Like with most problems (especially construction problems), I tried to be careful that I'm not missing anything obvious. What made me convince myself that this problem is most likely not trivial is the fact that I found a large family of sets of fountain positions of size $$$N$$$ that have exactly $$$N-1$$$ places where you can put the bench (meaning that its $$$2\times2$$$ has at least two fountains), meaning that you have to be quite careful how you assign benches for these configurations. Try and figure out some configurations like this, I find the construction cute.

I hope you enjoyed the problem, and congratulations to everyone who solved it!

I wonder who that friend is...

Nice that two Serbian tasks were on the same day of IOI, who knew IOI day 1 would be Serbian Olympiad in Informatics Open Contest :)

really exciting to see how OM problems can be used in OI and vice versa. A few days ago I saw a comment about IMO'19 Problem 5 being used for a recent OpenCup Contest.

what‘s rainboy’s name？

Rain Jiang

Problem 2. Keys:

My solution is identical to JOI Open 2019 T3. Virus Experiment.

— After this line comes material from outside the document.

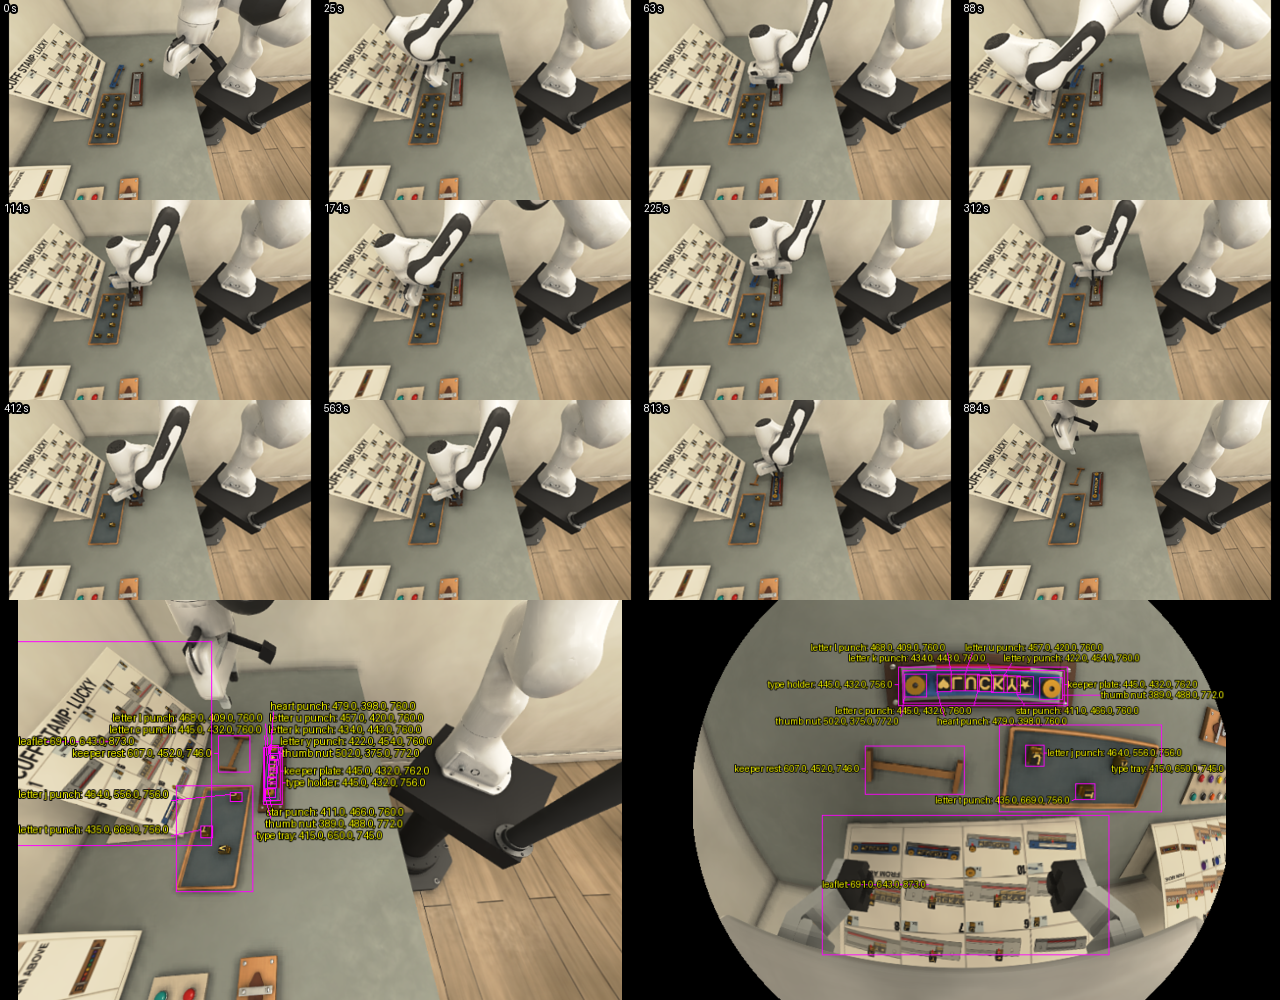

Consider Borůvka's algorithm (the key ideas): if you can reduce the number of candidate nodes to half in 1 round, after $$$\log_2 n$$$ rounds you can just calculate the answer with a brute-force BFS.

Can anyone tell me how to solve problem A : candies sub3 and sub4 ?

anyone ?

What could be the problem with this code for subtask 2 in A?

codeI think that you should use long long int

Thank you for your kindness replying, but it doesn't work either. In the condition it says the returned vector must be int. I've also tried this but I got wa in all cases.

codeYou should keep variable long long int sum=0.In each step from 0,1... to n-1 sum=sum+pre(i).And answer for each i is minimum of sum in that step and c(i).

I don't think that is the solution here.

The previous commenter was right — the problem lies in the line

`ans[i] = min(ans[i-1]+pre[i], 1LL*c[i]);`

Because $$$\text{ans}[i]$$$ is bounded above by $$$\text{c}[i]$$$, it's possible that $$$\text{ans}[i] \neq \text{pre}[0] + \text{pre}[1] + \cdots + \text{pre}[i]$$$.

For example, consider the case $$$n = 3$$$, $$$c = [5, 10, 15]$$$, and the query $$$l = 0, r = 1, v = 12$$$. Then $$$\text{ans}[2] = \min(\text{ans}[1] + \text{pre}[2], \text{c}[2]) = \min(10 - 12, 15) = -2$$$, which isn't true. You could fix it by keeping a sum variable, as EJOI_Gold said, or by precalculating the values of $$$\text{pre}[0] + \text{pre}[1] + \cdots + \text{pre}[i]$$$.